Friday, November 11, 2011

Mixed Bag: good and bad in African agriculture

In the most distressing news I've heard recently put in a positive light, 20 Tanzanian farmers were invited to Uganda to learn more about using human feces as fertilizer. They would like to convince us that this is a good thing because fertilizer use is so low, but it's also a great way for spreading diseases. Their numbers are 20 years old, but show that a lot more fertilizer is supposedly distributed than was ever spread on crops. That doesn't suggest the problem was lack of fertilizer availability.

Flooding in northwestern Nigeria (Sokoto state, pictured) destroyed 1 billion Naira worth of crops ($6.7 million).

In much happier news, ICRISAT has been providing some Mali farmers with groundnut (peanut) seeds that take only 3 months to harvest instead of 4. As rain patterns have shifted, assumedly due to climate change, the rainy season has been getting shorter and shorter. If I understand the report correctly, it claims that groundnut production has also increased 10-fold.

They also established a cooperative (starting at 20 members, now 65) to coordinate storage.
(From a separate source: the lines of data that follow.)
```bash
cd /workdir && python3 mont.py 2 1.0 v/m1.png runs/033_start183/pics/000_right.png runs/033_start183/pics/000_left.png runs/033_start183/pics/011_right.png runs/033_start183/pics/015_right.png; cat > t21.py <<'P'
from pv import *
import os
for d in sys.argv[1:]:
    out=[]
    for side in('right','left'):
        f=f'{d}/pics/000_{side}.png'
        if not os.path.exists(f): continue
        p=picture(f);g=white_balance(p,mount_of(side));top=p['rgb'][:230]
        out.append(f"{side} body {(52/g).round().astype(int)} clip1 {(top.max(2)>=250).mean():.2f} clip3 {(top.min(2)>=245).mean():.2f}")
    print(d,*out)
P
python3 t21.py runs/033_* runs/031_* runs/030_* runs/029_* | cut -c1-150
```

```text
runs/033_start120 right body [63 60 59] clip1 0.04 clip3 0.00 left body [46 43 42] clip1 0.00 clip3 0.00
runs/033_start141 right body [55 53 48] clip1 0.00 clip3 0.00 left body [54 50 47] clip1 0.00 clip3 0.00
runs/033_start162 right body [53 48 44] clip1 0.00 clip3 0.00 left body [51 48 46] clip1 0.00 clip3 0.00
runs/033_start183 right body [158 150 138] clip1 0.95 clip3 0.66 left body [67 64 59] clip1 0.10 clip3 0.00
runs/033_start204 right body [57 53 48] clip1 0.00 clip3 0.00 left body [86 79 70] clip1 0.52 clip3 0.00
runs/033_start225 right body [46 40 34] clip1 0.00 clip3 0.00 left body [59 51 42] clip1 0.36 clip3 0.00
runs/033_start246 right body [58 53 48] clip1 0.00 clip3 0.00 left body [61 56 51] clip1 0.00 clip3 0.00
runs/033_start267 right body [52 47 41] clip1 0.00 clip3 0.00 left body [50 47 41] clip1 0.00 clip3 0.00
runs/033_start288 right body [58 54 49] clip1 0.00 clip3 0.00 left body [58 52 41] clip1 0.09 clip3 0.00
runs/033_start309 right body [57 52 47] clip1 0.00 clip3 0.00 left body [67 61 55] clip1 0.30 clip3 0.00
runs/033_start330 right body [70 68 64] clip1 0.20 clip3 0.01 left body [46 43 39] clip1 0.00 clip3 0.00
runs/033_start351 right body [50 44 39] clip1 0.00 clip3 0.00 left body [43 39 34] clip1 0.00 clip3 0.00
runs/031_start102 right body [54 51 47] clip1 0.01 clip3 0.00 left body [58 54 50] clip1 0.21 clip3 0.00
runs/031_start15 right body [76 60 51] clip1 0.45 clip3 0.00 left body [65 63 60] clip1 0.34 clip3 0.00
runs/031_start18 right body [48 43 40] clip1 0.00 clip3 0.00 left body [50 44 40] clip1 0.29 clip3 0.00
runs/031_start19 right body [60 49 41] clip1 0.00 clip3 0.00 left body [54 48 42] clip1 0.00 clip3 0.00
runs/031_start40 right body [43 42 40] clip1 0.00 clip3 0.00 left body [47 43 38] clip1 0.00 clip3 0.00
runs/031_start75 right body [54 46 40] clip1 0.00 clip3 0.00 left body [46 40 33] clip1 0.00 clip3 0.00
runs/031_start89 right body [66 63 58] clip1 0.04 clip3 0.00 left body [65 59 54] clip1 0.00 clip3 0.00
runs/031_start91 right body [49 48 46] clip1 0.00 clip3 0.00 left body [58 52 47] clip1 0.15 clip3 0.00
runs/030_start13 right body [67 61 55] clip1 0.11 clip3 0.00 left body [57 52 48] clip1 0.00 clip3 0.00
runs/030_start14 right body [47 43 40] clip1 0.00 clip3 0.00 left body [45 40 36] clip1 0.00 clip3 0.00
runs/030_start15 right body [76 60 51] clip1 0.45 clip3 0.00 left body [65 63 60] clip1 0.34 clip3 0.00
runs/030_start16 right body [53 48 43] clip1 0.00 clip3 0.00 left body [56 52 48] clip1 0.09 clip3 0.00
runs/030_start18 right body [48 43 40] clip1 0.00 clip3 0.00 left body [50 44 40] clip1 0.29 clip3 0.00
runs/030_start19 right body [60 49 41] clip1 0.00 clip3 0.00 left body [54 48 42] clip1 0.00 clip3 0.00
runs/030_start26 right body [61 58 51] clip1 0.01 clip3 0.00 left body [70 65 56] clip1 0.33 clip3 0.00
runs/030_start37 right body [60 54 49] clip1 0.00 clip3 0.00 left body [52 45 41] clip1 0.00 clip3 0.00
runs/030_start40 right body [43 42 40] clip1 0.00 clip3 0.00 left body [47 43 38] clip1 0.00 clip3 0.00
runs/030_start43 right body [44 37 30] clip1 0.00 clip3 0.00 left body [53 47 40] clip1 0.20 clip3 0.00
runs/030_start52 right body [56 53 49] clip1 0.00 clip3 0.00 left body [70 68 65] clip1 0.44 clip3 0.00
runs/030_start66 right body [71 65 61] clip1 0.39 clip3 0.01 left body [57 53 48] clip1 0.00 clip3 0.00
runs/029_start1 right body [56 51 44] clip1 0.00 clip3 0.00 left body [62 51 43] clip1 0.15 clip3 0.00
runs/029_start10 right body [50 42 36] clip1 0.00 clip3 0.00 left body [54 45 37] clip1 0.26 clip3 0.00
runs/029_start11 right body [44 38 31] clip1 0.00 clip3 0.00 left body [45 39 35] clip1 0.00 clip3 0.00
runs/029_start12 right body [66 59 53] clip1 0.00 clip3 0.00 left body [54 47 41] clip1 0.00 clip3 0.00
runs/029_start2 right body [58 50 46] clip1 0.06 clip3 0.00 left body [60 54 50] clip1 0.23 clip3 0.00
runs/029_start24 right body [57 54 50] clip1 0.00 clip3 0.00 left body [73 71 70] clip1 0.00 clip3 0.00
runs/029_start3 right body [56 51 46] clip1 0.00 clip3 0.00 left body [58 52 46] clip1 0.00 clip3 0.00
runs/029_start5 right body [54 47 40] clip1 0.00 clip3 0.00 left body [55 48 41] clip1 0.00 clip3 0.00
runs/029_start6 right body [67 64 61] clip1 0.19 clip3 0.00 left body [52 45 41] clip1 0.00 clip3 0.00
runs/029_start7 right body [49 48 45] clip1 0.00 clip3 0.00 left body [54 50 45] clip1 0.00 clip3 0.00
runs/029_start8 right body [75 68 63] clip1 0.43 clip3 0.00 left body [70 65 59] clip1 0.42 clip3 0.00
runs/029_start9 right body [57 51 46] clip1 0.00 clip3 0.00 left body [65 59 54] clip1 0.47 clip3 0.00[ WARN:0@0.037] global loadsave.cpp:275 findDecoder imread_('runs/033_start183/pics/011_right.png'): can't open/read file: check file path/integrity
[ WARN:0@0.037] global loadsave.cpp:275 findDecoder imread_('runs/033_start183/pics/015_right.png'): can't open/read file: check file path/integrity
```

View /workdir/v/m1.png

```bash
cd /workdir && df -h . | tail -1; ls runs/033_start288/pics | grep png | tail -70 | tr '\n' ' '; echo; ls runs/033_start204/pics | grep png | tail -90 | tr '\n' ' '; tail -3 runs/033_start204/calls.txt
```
Each member of the cooperative contributes 20 kg of groundnuts for storage. 10 of them they get back later in the year (as a form of forced storage for behavioral economics reasons) and the other 10 are sold (for about $320) to give the cooperative a source of loanable capital.

Ugandan rice production is up significantly - 66% during the last decade. Instead of importing rice, they now export to South Sudan, Kenya, and DRC. The article credits Nerica (New Rice for Africa) with much of the growth. I take the article to be saying that a new survey by the Ministry of Agriculture claims that rice exports are now valued more than any other traditional food export.

Zimbabwe is going to start handing out agricultural input vouchers to vulnerable farmers this week, entitling them to "10 kilograms of maize seed, one 50-kilogram bag of compound D and one 50 kilogram bag of ammonium nitrate fertilizer."